Hamish Fletcher

Business reporter for the NZ Herald

Chorus funding shortfall can be improved - report

Communications Minister Amy Adams said the Government expected Chorus to meet a "significant part" of the funding shortfall itself. Photo / David White
Communications Minister Amy Adams said the Government expected Chorus to meet a "significant part" of the funding shortfall itself. Photo / David White

Chorus could cut its funding shortfall for the ultra-fast broadband project from $1 billion to $200-250 million if the embattled-lines company introduced savings initiatives, changes to dividend policy and debt headroom, says an independent report released today.

Chorus said last month that a Commerce Commission ruling to cut wholesale internet prices could lead to a $1.07 billion funding shortfall for its portion of the ultra-fast broadband scheme.

The Government then commissioned Ernst & Young (EY) Australia to investigate how the cuts would impact on Chorus' ability to deliver on its UFB contracts with the Crown.

This report was released today and said Chorus could reduce this $1.07 billion funding shortfall to between $200 and $250 million by introducing "cash-flow savings initiatives".
Possible revenue, operating expenditure and capital expenditure initiatives could reduce the funding gap by $400 to $450 million, the report said.

The report said that another $290 million of the funding gap could be reduced if Chorus made changes to its dividend policy.

The report suggested that if a two year "dividend holiday " was introduced and then payouts made of 12.75c per share until 2020, the funding gap would come down by another $290 million.

As well as this, changes to debt headroom could reduce the shortfall by $130 million, the report said.

Even if these changes were made, EY said there was still a risk Chorus might breach its agreements with its banks.

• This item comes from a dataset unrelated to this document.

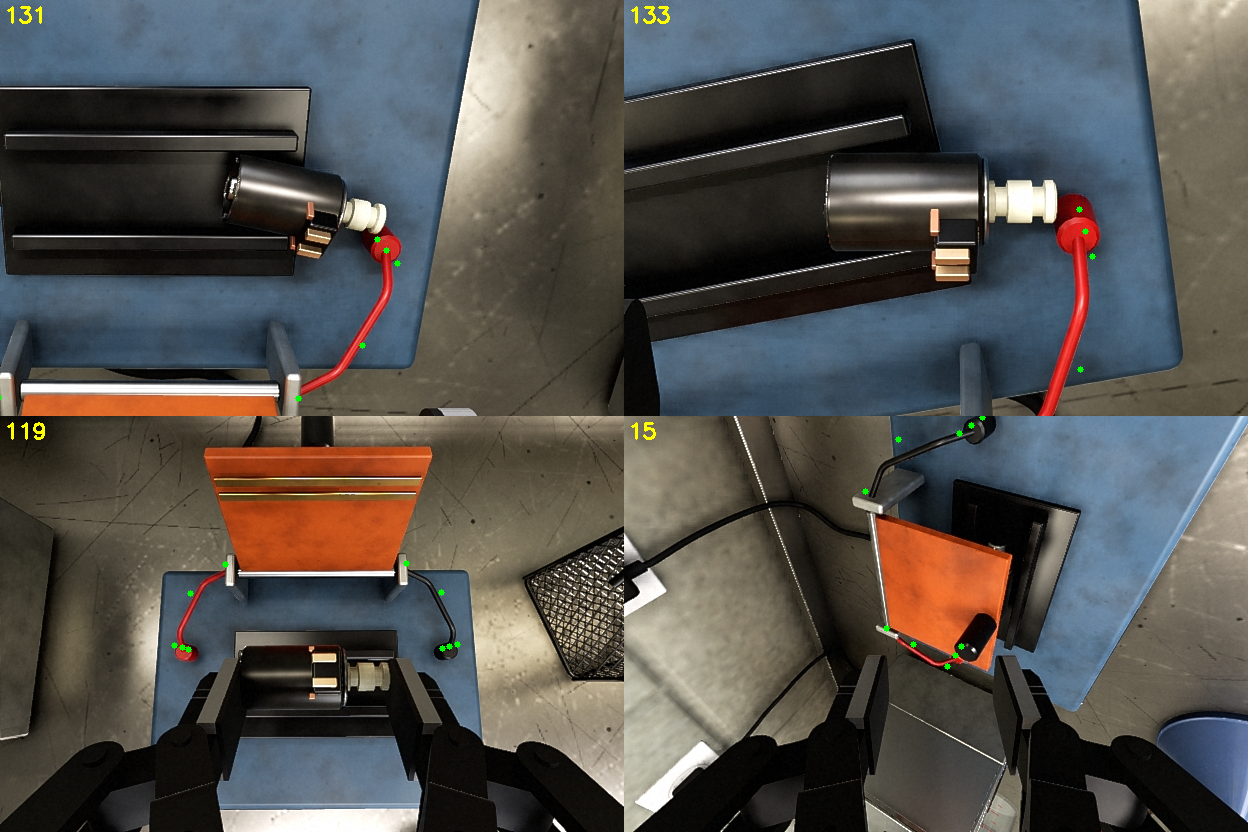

Chorus would also need to make up the remaining $200 to $250 million shortfall and EY said the company could achieve this by:

* Further revenue, operating cost and capital expenditure changes on top of what the report suggested;
* A further cut to dividends;
* Capital raising;
* Changing its contracts with Crown Fibre Holdings (the entity responsible for the taxpayers $1.35 billion investment in UFB).

Chorus and CFH have already begun the discussions about possible changes to UFB contracts to help close the funding gap.

In releasing the report today, Communications Minister Amy Adams said the Government expected Chorus to meet a "significant part" of the funding shortfall itself.

"The Government will be monitoring closely the progress of discussions between CFH and Chorus," she said.

Chorus is one of the Government's four private partners building the UFB network. The scheme aims to rollout fibre internet lines to 75 per cent of the country by 2020 and offering download speeds to users that are much faster than what many today experience.